La FIFA advirtió ayer a políticos franceses que eviten interferir en el funcionamiento del fútbol, mientras se sucedían reuniones de alto nivel en París por la traumática salida de "Les Bleus" de la Copa del Mundo.
"Hablé con la oficina de la ministra de Deportes y les dije que sean muy cuidadosos", dijo el secretario general de la FIFA, Jerome Valcke.
"Existe una autonomía del movimiento deportivo y no puede haber interferencia política en lo que suceda", agregó. La campaña en Sudáfrica de los subcampeones difícilmente podría haber sido peor: Los jugadores se sublevaron por la expulsión del equipo de Nicolas Anelka por insultar al entrenador y Francia terminó última en su grupo tras sólo un empate y dos derrotas.

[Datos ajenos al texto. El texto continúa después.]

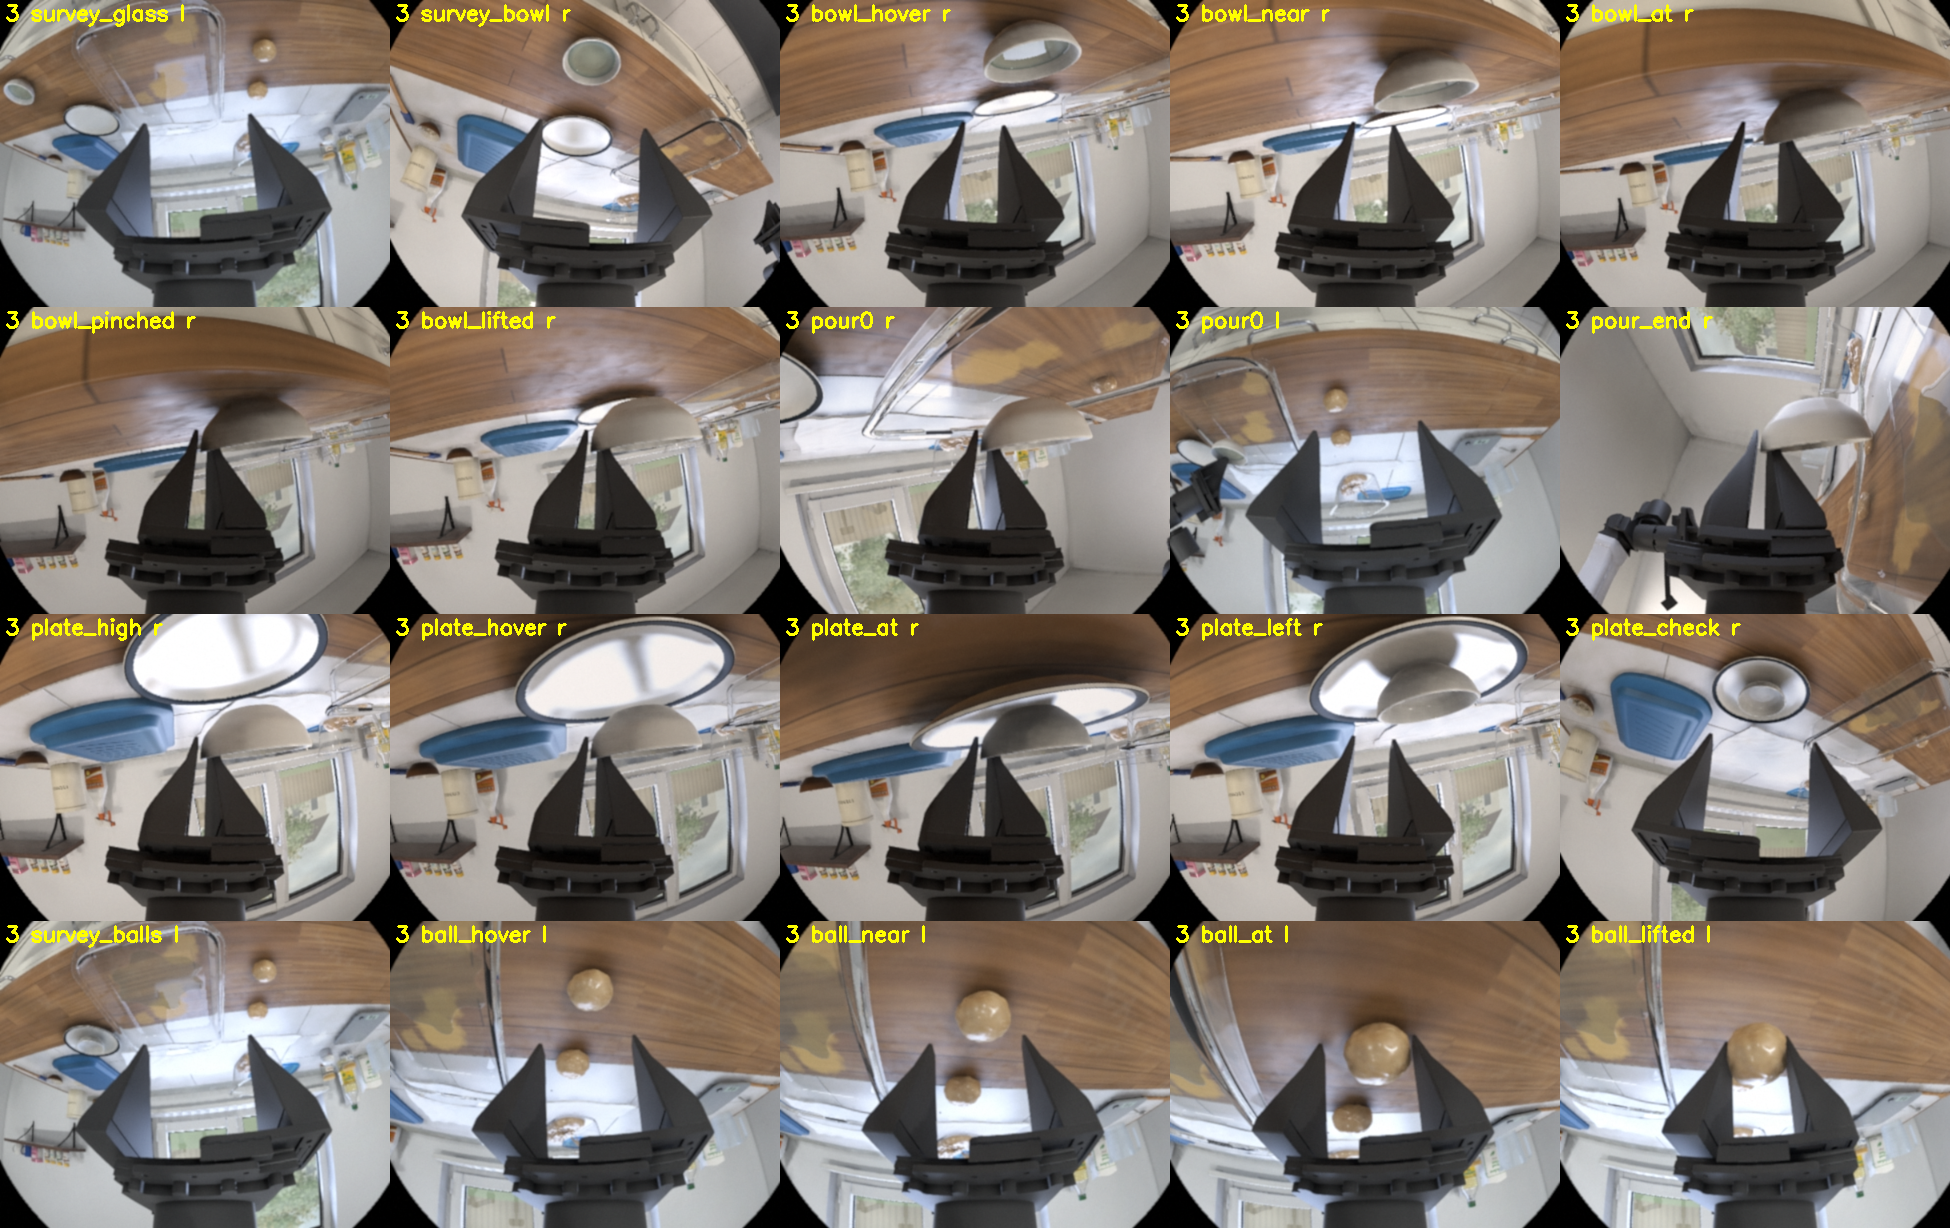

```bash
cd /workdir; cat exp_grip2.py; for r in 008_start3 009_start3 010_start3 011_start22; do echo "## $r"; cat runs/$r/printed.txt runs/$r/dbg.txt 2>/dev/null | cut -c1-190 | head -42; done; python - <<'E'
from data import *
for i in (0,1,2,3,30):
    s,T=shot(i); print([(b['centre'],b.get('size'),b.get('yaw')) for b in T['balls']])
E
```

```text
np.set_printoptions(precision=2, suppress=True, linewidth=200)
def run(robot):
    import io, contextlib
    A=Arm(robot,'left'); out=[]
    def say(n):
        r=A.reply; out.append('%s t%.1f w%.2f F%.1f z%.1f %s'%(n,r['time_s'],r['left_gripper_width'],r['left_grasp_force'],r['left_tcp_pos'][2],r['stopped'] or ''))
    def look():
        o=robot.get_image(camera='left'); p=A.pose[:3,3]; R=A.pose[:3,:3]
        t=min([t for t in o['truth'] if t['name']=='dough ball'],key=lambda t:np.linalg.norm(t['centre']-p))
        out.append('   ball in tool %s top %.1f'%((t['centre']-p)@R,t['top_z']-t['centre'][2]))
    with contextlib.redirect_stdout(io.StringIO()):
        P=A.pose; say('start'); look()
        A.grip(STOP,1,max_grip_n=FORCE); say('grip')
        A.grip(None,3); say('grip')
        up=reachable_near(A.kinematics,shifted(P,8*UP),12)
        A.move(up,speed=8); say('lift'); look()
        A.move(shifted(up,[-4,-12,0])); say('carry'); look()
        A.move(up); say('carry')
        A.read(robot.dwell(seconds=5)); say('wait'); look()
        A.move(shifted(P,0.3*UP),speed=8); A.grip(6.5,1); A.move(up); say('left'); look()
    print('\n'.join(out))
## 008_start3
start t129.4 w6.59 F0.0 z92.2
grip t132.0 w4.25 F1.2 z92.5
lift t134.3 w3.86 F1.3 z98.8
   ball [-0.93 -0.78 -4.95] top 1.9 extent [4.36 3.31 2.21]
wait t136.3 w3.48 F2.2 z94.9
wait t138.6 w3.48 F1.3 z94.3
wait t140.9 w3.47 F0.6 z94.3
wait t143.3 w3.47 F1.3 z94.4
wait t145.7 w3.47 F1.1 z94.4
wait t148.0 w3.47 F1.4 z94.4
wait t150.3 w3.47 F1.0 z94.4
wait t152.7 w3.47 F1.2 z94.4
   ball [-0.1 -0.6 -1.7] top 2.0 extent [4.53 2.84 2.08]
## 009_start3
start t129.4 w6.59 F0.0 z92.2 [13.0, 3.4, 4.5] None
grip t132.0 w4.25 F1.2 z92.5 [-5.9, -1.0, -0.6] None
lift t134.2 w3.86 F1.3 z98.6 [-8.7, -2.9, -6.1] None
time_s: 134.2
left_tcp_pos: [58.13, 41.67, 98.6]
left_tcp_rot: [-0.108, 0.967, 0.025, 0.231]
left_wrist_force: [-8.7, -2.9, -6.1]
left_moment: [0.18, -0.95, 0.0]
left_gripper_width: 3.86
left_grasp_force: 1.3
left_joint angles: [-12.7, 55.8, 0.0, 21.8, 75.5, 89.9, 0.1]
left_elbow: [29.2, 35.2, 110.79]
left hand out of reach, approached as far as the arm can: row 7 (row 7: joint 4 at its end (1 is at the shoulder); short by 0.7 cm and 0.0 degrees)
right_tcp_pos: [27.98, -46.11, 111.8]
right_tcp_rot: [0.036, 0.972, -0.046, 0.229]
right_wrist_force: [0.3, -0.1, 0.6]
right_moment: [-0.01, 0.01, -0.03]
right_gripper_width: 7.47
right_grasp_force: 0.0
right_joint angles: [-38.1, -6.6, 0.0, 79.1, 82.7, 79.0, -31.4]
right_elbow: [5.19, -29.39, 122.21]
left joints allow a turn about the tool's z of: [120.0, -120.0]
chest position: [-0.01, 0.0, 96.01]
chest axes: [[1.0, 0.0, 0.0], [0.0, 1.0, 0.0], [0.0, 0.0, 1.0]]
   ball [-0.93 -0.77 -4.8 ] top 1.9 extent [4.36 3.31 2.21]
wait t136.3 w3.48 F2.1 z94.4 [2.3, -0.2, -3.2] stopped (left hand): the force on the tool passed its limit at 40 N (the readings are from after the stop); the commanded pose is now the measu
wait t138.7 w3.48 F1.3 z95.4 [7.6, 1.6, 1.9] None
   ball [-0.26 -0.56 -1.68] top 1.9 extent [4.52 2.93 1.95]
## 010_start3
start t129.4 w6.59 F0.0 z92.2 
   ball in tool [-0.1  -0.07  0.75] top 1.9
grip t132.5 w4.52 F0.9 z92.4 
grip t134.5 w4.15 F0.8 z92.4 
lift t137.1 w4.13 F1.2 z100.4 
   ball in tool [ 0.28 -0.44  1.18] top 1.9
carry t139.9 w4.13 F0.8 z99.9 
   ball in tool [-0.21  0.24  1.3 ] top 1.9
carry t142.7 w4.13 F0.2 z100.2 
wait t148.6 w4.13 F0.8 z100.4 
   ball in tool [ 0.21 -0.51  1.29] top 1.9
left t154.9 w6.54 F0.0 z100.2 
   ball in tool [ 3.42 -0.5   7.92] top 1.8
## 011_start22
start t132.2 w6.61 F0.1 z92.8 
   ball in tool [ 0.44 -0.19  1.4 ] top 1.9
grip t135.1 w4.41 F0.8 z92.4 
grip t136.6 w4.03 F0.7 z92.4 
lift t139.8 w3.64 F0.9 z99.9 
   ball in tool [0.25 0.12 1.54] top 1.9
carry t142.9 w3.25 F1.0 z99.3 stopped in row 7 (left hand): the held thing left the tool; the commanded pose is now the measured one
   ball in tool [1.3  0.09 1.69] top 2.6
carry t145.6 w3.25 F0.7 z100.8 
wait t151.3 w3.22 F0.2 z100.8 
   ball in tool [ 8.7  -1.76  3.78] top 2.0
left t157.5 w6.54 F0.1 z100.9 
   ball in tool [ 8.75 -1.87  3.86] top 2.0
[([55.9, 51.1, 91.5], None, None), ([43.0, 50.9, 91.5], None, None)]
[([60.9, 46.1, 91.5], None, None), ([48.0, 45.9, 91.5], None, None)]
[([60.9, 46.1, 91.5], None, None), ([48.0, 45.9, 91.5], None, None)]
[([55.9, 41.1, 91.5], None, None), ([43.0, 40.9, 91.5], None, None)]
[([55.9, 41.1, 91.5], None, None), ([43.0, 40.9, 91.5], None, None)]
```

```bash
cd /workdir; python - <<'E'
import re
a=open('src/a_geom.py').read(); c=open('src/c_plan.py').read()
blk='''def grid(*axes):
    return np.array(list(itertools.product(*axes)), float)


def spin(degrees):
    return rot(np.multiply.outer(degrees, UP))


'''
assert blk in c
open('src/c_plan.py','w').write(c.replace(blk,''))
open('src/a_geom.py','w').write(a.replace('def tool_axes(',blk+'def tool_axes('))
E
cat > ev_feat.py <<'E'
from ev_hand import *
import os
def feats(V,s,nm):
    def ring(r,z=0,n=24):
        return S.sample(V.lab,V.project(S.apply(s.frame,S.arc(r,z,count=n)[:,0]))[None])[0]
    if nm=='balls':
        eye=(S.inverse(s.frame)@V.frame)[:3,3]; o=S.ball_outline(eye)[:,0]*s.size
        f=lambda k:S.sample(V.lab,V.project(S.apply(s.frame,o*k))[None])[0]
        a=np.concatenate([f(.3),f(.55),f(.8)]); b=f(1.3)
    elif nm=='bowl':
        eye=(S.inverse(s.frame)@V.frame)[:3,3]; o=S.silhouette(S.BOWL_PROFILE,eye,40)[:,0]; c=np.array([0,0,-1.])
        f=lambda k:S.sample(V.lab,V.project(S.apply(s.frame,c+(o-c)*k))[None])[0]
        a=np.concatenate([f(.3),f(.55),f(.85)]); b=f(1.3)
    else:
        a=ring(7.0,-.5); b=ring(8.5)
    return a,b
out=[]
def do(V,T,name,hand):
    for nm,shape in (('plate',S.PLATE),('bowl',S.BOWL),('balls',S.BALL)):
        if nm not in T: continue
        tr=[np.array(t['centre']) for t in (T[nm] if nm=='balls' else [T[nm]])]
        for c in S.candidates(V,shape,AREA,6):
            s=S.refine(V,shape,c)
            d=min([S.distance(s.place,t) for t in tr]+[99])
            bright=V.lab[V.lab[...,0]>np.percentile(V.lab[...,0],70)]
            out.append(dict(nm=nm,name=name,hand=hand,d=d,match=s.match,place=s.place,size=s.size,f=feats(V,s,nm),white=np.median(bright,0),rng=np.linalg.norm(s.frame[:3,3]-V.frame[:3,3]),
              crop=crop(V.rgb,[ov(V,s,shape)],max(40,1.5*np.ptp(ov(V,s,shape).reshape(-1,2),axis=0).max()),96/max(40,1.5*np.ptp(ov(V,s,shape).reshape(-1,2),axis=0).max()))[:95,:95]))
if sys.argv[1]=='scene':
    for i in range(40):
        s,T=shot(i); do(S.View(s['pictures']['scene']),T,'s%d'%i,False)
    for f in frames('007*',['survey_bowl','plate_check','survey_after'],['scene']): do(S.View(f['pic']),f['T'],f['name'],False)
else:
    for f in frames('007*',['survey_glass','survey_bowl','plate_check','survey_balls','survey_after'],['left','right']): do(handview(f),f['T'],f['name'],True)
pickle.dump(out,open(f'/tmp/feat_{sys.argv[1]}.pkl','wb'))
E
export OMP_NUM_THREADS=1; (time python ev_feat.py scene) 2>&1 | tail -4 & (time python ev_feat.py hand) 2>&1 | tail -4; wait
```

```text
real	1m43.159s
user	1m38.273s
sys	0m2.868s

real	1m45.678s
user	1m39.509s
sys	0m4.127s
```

Tal es la angustia nacional que el presidente francés, Nicolas Sarkozy, instó a una reorganización del fútbol y se reunió con uno de los líderes del equipo, Thierry Henry.
La ministra de Deportes, Roselyne Bachelot, ha acusado a "inmaduros líderes de pandilla" en el campo y dijo que la renuncia del presidente de la Federación Francesa de Fútbol, Jean-Pierre Escalettes, es "inevitable". "Definitivamente veremos lo que está haciendo Francia", señaló Valcke, en una conferencia de prensa en las oficinas centrales de la Copa del Mundo en el estadio Soccer City de Johannesburgo.
"En pocas palabras, se supone que nadie puede pedir a alguien que renuncie. La persona es elegida. Si tiene la sensación de que ha fallado en lo que ha hecho, entonces puede renunciar. Y luego se tendrán que organizar elecciones", explicó.